We’re into a new world now. A global nurse labor market is developing and will develop and evolve over the next decade. We have a global shortage today. The price of getting foreign-educated nurses will be higher than employers are used to paying. There will be more competition for these nurses in the future as the shortage in the United States grows, so I really fear that employers and others will gather the support needed to create some sort of substitute for nurses, and I worry about the quality and safety of patient care that could be an outcome.

We really need to quickly grow the supply of RNs now, while we have such interest in nursing, while we have such a great talent pool of really smart people wanting to become nurses, as well as experienced, more sophisticated people coming into the profession. This is a great opportunity we are wasting, and “we” is broader than the profession. It is “we” as a society. We’re not going to get this opportunity very often in our future to get ahold of such a great supply of prospective RNs.
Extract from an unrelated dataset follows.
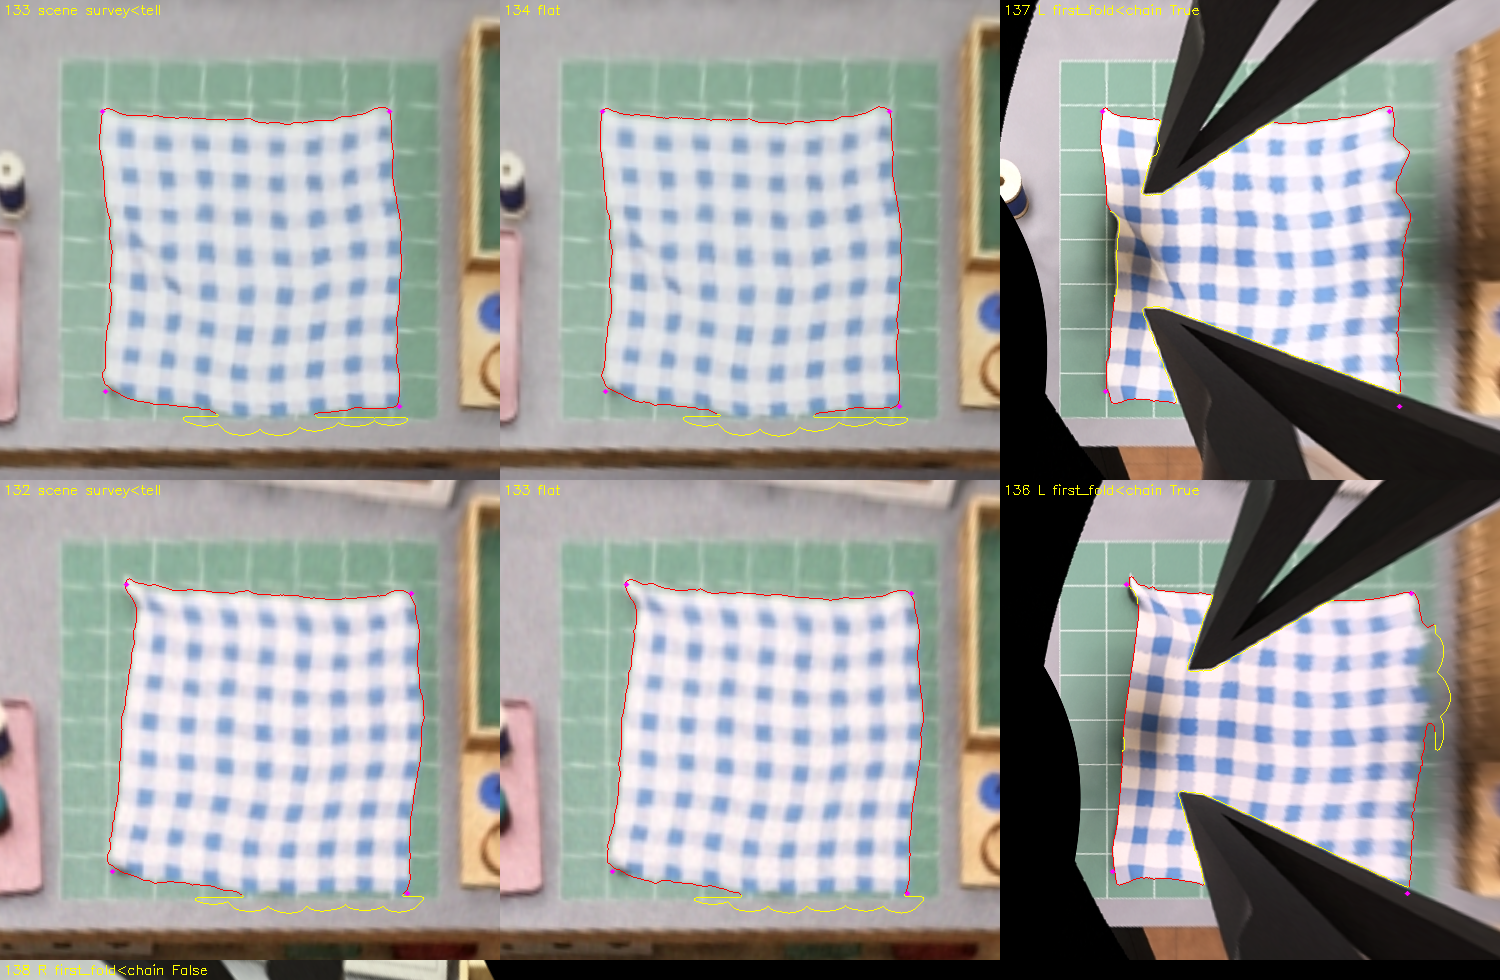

We are facing, I think, a very significant point where it is you and me who are going to bear personal cost, where we’re waiting and waiting and waiting for surgery or some sort of treatment, but we can’t get it because there aren’t enough nurses. Our own safety will be at risk, and that of our families, our loved ones. That’s where we’re heading. There are improvements that show we can make important changes. We’ve got to sustain those changes and realize we can actually get ahead of this looming disaster. RNL

Peter I. Buerhaus, RN, PhD, FAAN, past director at large on the board of the Honor Society of Nursing, Sigma Theta Tau International, is Valere Potter Distinguished Professor of Nursing at Vanderbilt University School of Nursing in Nashville, Tennesee, USA, and director of the Center for Interdisciplinary Health Workforce Studies, based in the Institute for Medicine and Public Health at Vanderbilt University Medical Center. In the latter role, he conducts research and develops initiatives aimed at facilitating interdisciplinary research, practice, education and policy among physicians, nurses, researchers and others.